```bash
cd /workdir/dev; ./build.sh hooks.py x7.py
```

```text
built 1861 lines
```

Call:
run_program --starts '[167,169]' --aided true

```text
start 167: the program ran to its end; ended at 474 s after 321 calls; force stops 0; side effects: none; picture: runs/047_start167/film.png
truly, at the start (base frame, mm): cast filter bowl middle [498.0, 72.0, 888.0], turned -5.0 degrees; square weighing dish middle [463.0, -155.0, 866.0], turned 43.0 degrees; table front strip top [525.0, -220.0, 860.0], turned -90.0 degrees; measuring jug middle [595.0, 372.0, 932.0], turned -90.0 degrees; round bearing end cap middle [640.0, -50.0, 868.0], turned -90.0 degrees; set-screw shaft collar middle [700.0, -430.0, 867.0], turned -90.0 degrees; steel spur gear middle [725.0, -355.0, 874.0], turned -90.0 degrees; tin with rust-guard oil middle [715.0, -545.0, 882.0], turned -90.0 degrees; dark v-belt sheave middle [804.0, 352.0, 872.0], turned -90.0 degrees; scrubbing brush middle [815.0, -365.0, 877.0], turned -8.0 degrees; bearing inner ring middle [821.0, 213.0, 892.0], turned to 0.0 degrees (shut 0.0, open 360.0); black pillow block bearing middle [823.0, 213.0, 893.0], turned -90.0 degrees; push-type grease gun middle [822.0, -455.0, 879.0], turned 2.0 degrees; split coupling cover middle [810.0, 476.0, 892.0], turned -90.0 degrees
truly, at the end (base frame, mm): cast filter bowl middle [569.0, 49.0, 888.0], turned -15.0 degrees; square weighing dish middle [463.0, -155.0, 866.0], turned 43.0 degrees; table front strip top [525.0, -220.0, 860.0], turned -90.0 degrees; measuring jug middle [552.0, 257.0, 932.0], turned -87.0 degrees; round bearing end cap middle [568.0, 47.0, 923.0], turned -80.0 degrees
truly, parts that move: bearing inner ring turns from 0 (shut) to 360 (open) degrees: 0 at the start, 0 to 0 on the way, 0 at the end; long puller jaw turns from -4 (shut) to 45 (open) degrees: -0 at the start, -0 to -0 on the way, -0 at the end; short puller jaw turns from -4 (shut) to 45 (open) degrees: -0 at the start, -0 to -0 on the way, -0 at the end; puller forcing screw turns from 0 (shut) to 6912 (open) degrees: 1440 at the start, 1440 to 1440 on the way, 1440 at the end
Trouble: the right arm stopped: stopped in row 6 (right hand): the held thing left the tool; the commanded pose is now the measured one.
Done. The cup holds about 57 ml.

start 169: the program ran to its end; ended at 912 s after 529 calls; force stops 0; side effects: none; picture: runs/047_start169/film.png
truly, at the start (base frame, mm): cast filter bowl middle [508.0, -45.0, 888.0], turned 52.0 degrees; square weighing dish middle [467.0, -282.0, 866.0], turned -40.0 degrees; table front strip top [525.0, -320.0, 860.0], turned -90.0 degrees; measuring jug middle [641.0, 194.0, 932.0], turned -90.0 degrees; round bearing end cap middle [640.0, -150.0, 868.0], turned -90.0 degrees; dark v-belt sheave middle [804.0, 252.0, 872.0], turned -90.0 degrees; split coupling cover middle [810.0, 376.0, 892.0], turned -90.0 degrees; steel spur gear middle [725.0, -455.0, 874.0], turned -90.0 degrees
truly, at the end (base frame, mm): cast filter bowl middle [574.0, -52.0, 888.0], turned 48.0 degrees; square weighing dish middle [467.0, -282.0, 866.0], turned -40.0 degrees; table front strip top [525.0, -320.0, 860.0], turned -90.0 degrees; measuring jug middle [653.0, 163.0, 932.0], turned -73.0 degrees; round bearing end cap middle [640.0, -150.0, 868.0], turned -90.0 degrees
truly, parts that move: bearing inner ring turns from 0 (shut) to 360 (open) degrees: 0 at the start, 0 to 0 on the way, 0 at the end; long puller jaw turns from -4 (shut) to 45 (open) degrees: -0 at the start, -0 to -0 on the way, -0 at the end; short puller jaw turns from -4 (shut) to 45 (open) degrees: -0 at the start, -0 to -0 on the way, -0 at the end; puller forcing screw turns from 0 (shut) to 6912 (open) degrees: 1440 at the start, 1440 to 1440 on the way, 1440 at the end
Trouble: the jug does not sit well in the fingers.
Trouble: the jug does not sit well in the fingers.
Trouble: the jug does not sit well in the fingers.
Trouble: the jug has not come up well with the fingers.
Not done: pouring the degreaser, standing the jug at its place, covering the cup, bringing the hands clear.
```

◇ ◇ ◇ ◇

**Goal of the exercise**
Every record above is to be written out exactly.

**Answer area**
```bash
cd /workdir/dev; ./build.sh hooks.py x7.py
```

```text
built 1861 lines
```

Call:
run_program --starts '[167,169]' --aided true

```text
start 167: the program ran to its end; ended at 474 s after 321 calls; force stops 0; side effects: none; picture: runs/047_start167/film.png
truly, at the start (base frame, mm): cast filter bowl middle [498.0, 72.0, 888.0], turned -5.0 degrees; square weighing dish middle [463.0, -155.0, 866.0], turned 43.0 degrees; table front strip top [525.0, -220.0, 860.0], turned -90.0 degrees; measuring jug middle [595.0, 372.0, 932.0], turned -90.0 degrees; round bearing end cap middle [640.0, -50.0, 868.0], turned -90.0 degrees; set-screw shaft collar middle [700.0, -430.0, 867.0], turned -90.0 degrees; steel spur gear middle [725.0, -355.0, 874.0], turned -90.0 degrees; tin with rust-guard oil middle [715.0, -545.0, 882.0], turned -90.0 degrees; dark v-belt sheave middle [804.0, 352.0, 872.0], turned -90.0 degrees; scrubbing brush middle [815.0, -365.0, 877.0], turned -8.0 degrees; bearing inner ring middle [821.0, 213.0, 892.0], turned to 0.0 degrees (shut 0.0, open 360.0); black pillow block bearing middle [823.0, 213.0, 893.0], turned -90.0 degrees; push-type grease gun middle [822.0, -455.0, 879.0], turned 2.0 degrees; split coupling cover middle [810.0, 476.0, 892.0], turned -90.0 degrees
truly, at the end (base frame, mm): cast filter bowl middle [569.0, 49.0, 888.0], turned -15.0 degrees; square weighing dish middle [463.0, -155.0, 866.0], turned 43.0 degrees; table front strip top [525.0, -220.0, 860.0], turned -90.0 degrees; measuring jug middle [552.0, 257.0, 932.0], turned -87.0 degrees; round bearing end cap middle [568.0, 47.0, 923.0], turned -80.0 degrees
truly, parts that move: bearing inner ring turns from 0 (shut) to 360 (open) degrees: 0 at the start, 0 to 0 on the way, 0 at the end; long puller jaw turns from -4 (shut) to 45 (open) degrees: -0 at the start, -0 to -0 on the way, -0 at the end; short puller jaw turns from -4 (shut) to 45 (open) degrees: -0 at the start, -0 to -0 on the way, -0 at the end; puller forcing screw turns from 0 (shut) to 6912 (open) degrees: 1440 at the start, 1440 to 1440 on the way, 1440 at the end
Trouble: the right arm stopped: stopped in row 6 (right hand): the held thing left the tool; the commanded pose is now the measured one.
Done. The cup holds about 57 ml.

start 169: the program ran to its end; ended at 912 s after 529 calls; force stops 0; side effects: none; picture: runs/047_start169/film.png
truly, at the start (base frame, mm): cast filter bowl middle [508.0, -45.0, 888.0], turned 52.0 degrees; square weighing dish middle [467.0, -282.0, 866.0], turned -40.0 degrees; table front strip top [525.0, -320.0, 860.0], turned -90.0 degrees; measuring jug middle [641.0, 194.0, 932.0], turned -90.0 degrees; round bearing end cap middle [640.0, -150.0, 868.0], turned -90.0 degrees; dark v-belt sheave middle [804.0, 252.0, 872.0], turned -90.0 degrees; split coupling cover middle [810.0, 376.0, 892.0], turned -90.0 degrees; steel spur gear middle [725.0, -455.0, 874.0], turned -90.0 degrees
truly, at the end (base frame, mm): cast filter bowl middle [574.0, -52.0, 888.0], turned 48.0 degrees; square weighing dish middle [467.0, -282.0, 866.0], turned -40.0 degrees; table front strip top [525.0, -320.0, 860.0], turned -90.0 degrees; measuring jug middle [653.0, 163.0, 932.0], turned -73.0 degrees; round bearing end cap middle [640.0, -150.0, 868.0], turned -90.0 degrees
truly, parts that move: bearing inner ring turns from 0 (shut) to 360 (open) degrees: 0 at the start, 0 to 0 on the way, 0 at the end; long puller jaw turns from -4 (shut) to 45 (open) degrees: -0 at the start, -0 to -0 on the way, -0 at the end; short puller jaw turns from -4 (shut) to 45 (open) degrees: -0 at the start, -0 to -0 on the way, -0 at the end; puller forcing screw turns from 0 (shut) to 6912 (open) degrees: 1440 at the start, 1440 to 1440 on the way, 1440 at the end
Trouble: the jug does not sit well in the fingers.
Trouble: the jug does not sit well in the fingers.
Trouble: the jug does not sit well in the fingers.
Trouble: the jug has not come up well with the fingers.
Not done: pouring the degreaser, standing the jug at its place, covering the cup, bringing the hands clear.
```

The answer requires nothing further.